郑东贵忍无可忍,放声大笑:“呵呵……呵呵……我说陈大胆,你这回可算赔大发了!想娶房媳妇不只这六块大洋吧?呵呵呵……”
“放心!我出两块,再加上你那六块,娶个瘸腿歪嘴媳妇也能将就。”陈大胆拒绝和郑东贵废话,口中哼着“宋老三”,迈着四方步躲到一边看热闹去了。
望着一身鼻涕的瘭子,江永想吐。他默默地瞧着,半天就是下不了手。
“江大个子!你个狗日的!怎么还不动手?是不是等着下崽啊!”郑东贵按捺不住。时间紧迫耽误不得,他实在是太需要那六块现大洋。

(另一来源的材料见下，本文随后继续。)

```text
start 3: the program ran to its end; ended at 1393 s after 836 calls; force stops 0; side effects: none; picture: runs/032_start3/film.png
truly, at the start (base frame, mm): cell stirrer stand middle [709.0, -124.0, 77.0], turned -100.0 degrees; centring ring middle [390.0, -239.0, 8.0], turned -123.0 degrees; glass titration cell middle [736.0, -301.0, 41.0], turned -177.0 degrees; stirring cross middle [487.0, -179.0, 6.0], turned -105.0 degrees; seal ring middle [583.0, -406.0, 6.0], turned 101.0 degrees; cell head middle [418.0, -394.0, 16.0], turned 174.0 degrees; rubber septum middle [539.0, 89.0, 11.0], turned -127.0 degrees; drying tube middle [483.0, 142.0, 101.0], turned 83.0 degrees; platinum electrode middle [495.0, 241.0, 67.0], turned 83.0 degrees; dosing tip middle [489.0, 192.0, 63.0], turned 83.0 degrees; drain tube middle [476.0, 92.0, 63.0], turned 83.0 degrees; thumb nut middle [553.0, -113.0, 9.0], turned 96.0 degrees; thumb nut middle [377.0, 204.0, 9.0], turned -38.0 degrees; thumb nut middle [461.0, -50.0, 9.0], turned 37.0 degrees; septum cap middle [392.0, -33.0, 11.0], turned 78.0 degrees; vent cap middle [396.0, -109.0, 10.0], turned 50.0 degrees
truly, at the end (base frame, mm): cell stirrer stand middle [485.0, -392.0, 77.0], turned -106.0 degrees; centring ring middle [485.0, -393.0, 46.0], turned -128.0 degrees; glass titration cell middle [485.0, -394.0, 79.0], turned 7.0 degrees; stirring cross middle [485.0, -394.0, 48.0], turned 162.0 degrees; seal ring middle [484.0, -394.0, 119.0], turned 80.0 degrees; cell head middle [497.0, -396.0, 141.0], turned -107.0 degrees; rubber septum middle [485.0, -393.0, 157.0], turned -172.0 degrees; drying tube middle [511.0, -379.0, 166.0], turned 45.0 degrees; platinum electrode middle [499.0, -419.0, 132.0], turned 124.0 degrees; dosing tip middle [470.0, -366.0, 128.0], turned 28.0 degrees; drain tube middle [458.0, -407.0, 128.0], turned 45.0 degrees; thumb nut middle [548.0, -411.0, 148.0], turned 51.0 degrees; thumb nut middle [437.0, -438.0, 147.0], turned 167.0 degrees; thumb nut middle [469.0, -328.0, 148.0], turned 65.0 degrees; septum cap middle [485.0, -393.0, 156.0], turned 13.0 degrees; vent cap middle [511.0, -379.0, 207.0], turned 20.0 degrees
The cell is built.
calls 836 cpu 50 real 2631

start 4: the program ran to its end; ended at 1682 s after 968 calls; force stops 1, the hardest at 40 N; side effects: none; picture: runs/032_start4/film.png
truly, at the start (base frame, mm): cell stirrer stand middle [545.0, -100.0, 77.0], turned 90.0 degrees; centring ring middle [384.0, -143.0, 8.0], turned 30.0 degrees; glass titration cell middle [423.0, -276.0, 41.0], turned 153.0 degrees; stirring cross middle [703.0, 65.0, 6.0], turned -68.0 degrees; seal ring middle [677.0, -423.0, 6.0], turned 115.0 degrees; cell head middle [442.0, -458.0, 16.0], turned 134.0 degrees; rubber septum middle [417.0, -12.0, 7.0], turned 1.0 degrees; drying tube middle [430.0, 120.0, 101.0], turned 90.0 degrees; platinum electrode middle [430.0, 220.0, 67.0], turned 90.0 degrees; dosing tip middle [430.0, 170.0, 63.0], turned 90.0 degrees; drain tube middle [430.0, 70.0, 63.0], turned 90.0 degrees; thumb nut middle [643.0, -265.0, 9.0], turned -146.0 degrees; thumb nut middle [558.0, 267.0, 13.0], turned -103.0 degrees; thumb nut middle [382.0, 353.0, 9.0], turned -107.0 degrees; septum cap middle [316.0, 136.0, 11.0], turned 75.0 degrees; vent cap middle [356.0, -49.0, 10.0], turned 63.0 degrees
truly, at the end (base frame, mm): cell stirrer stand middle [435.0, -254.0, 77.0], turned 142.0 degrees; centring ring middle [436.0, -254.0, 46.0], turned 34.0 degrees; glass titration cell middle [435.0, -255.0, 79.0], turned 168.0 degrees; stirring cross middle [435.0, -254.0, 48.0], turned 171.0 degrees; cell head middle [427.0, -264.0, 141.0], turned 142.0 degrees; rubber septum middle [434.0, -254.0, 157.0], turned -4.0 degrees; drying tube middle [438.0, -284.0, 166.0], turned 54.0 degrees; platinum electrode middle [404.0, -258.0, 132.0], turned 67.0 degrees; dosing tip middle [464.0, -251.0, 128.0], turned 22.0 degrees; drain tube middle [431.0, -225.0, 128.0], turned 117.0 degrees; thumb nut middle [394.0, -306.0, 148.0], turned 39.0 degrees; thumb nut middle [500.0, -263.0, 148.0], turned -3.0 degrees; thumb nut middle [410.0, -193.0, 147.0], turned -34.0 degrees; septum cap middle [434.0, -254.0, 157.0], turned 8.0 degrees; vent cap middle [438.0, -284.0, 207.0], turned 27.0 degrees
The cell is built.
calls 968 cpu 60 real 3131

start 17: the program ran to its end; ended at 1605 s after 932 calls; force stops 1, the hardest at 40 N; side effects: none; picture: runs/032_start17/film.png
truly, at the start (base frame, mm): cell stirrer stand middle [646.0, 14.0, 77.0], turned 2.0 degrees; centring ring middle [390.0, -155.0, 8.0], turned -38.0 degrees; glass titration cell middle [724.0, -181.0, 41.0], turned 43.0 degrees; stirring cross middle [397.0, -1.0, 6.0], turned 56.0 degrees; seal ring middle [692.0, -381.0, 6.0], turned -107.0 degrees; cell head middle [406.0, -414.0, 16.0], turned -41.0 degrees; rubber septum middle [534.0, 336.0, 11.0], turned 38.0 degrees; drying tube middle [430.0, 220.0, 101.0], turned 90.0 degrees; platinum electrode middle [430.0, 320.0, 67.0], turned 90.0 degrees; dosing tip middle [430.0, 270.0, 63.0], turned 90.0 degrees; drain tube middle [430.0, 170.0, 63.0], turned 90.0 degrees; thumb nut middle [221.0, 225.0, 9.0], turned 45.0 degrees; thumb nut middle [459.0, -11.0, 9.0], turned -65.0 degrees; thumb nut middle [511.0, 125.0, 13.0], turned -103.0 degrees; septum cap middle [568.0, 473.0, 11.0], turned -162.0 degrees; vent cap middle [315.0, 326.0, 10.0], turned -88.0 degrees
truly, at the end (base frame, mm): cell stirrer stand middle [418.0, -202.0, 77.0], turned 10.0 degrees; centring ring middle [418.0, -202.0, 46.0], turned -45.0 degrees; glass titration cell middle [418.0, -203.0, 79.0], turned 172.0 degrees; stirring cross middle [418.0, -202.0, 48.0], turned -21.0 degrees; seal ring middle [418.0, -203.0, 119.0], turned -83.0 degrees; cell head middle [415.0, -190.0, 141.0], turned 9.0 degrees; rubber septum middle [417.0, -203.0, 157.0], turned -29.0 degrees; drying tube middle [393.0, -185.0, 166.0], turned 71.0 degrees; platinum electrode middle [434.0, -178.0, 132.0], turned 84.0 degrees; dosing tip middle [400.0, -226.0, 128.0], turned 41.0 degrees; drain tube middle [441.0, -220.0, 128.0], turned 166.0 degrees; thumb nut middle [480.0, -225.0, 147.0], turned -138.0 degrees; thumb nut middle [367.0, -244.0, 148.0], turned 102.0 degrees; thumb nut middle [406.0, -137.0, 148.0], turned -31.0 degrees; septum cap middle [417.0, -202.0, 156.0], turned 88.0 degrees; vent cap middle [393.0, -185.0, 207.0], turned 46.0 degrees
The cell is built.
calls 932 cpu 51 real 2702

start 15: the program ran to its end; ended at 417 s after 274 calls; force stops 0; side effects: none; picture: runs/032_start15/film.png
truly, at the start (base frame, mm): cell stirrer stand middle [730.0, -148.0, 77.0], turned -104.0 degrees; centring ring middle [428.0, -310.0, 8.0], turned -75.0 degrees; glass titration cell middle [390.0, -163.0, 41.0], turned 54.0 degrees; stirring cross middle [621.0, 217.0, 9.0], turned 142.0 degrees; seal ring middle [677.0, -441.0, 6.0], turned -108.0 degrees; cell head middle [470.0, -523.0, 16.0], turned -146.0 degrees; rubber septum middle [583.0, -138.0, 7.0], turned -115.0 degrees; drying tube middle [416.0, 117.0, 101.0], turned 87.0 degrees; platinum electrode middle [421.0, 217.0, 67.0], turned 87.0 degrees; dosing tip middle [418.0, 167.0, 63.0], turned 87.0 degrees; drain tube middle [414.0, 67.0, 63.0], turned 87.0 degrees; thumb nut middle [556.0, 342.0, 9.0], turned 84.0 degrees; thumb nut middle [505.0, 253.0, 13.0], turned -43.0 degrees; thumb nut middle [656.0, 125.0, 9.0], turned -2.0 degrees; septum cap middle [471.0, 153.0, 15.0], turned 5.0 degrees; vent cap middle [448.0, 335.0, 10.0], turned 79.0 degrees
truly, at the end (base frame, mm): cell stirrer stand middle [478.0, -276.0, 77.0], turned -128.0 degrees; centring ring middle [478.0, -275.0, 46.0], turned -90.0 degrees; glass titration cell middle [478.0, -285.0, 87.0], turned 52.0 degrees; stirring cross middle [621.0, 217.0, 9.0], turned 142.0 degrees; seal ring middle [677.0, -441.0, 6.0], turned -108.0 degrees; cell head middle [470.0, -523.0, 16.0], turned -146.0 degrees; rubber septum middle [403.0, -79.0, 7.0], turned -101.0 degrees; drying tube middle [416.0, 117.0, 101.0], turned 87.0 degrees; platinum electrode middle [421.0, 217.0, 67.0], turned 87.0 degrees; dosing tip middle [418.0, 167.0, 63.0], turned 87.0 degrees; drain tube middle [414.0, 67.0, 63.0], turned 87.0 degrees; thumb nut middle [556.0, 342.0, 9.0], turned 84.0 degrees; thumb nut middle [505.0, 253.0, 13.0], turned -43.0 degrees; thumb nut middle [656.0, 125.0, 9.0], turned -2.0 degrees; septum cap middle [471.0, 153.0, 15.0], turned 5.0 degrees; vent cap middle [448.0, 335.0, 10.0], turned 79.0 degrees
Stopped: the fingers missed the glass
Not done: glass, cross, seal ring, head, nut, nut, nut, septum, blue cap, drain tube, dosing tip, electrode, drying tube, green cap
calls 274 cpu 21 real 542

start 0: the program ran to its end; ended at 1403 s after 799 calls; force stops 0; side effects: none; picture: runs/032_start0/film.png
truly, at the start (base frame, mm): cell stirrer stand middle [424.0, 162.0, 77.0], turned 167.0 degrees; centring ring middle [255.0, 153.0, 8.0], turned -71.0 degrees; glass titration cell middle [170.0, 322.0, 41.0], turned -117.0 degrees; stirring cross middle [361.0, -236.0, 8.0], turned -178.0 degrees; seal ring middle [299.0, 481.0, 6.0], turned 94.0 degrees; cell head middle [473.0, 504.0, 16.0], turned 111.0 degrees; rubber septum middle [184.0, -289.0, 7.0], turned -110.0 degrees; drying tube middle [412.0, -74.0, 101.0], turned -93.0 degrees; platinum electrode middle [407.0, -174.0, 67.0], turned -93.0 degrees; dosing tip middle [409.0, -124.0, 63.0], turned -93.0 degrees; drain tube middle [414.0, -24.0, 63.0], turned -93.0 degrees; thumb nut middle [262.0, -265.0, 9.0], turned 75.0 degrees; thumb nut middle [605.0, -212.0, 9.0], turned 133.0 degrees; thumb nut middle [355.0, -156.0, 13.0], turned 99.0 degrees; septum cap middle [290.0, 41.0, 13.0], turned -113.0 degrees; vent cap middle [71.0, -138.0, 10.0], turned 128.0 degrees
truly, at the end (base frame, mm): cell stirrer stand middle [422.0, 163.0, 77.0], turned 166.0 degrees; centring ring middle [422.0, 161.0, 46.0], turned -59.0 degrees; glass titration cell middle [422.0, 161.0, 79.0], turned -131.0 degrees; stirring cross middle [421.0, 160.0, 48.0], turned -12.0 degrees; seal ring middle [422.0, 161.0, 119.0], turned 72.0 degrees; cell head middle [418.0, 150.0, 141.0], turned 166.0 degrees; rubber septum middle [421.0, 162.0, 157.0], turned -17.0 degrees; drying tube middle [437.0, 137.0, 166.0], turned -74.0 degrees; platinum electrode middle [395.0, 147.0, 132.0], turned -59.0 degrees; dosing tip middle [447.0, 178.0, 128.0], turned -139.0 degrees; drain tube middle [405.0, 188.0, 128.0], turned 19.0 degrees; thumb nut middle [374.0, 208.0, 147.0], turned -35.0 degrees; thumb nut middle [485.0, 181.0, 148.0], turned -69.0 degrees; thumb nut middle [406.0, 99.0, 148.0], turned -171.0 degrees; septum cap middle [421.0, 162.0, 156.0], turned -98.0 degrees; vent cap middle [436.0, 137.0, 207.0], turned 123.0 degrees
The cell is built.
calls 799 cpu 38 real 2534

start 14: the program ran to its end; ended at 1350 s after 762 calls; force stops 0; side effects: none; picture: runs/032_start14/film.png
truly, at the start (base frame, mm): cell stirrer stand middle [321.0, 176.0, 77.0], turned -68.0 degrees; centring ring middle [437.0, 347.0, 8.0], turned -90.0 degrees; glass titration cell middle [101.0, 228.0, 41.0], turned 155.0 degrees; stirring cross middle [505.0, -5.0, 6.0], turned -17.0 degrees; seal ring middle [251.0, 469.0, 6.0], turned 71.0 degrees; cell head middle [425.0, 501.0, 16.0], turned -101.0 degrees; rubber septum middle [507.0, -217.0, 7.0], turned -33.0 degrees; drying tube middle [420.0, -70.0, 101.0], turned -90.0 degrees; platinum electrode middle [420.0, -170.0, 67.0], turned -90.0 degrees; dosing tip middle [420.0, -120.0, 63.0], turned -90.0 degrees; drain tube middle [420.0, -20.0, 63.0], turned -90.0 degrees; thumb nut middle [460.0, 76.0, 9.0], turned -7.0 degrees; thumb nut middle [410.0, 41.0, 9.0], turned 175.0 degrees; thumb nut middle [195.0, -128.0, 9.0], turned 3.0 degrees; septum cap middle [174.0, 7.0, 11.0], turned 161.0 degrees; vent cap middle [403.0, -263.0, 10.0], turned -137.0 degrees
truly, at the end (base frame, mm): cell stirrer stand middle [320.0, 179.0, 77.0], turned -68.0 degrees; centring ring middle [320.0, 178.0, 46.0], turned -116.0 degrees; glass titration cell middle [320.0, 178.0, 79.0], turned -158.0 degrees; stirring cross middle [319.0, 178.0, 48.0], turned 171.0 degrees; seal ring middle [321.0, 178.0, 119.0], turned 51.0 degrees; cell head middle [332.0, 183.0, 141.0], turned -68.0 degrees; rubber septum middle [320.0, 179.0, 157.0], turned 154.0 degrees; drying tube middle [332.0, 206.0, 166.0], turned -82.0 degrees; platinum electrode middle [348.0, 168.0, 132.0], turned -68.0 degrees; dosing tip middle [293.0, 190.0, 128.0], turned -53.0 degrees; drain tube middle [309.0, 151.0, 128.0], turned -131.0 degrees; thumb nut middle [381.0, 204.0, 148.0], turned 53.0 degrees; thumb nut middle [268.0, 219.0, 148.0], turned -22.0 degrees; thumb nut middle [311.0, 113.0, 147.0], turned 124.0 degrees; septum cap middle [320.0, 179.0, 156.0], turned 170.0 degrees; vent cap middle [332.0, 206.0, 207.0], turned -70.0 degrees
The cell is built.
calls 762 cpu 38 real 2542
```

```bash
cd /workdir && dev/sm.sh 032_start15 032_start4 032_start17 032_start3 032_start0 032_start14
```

“奶奶的!闹了半天,你个狗日的陈胡子是想把老子恶心倒哇?”江永钢牙紧咬把心一横,“嗷嗷”号叫着扑向瘭子。
可是接下来发生的事情却出乎了所有人的意外:汤二瘭子嘴里“呵呵”傻笑,突然把身子一扭,像蹬上了风火轮一般,一瘸一拐冲出打谷场的北口,瞬间便消失得无影无踪……
“这是……”不仅江永愣住了,就连郑东贵和宋先生,以及在场除了陈卅之外的所有人,全都张大了嘴巴目瞪口呆……
“你傻站着干啥?再不追你可就输啦!”陈卅禁不住“呵呵”坏笑。
“好嘞!”江永倒是听话,二话不说追了上去。
“陈大胆!你搞啥名堂?这可就是你不对啦!”郑东贵大声抗议。
“啥叫不对?瘭子他哪点不对?”陈大胆掰着手指头问道,“他没参加比赛吗?”
“参加了……”郑东贵咽了咽唾沫。
“两个小时到了吗?”
“没有……”
“他倒地了吗?”
“目前还没……”郑东贵想哭。
三十二
“我说过要赖账了吗?”
“你很诚实……”郑东贵抱住了宋玉昆,眼泪喷得像救火……万般无奈之下,宋玉昆叹着气,在老郑的肩膀上轻轻拍了拍……
陈卅蹲在八仙桌上,摇着蒲扇,嘴里轻轻松松哼起了“宋老三”。
时间一分一秒地过去。终于,在众目睽睽之下,满头大汗的江永喘着粗气,翻着白眼,扶着土墙向打谷场踉踉跄跄踱回来。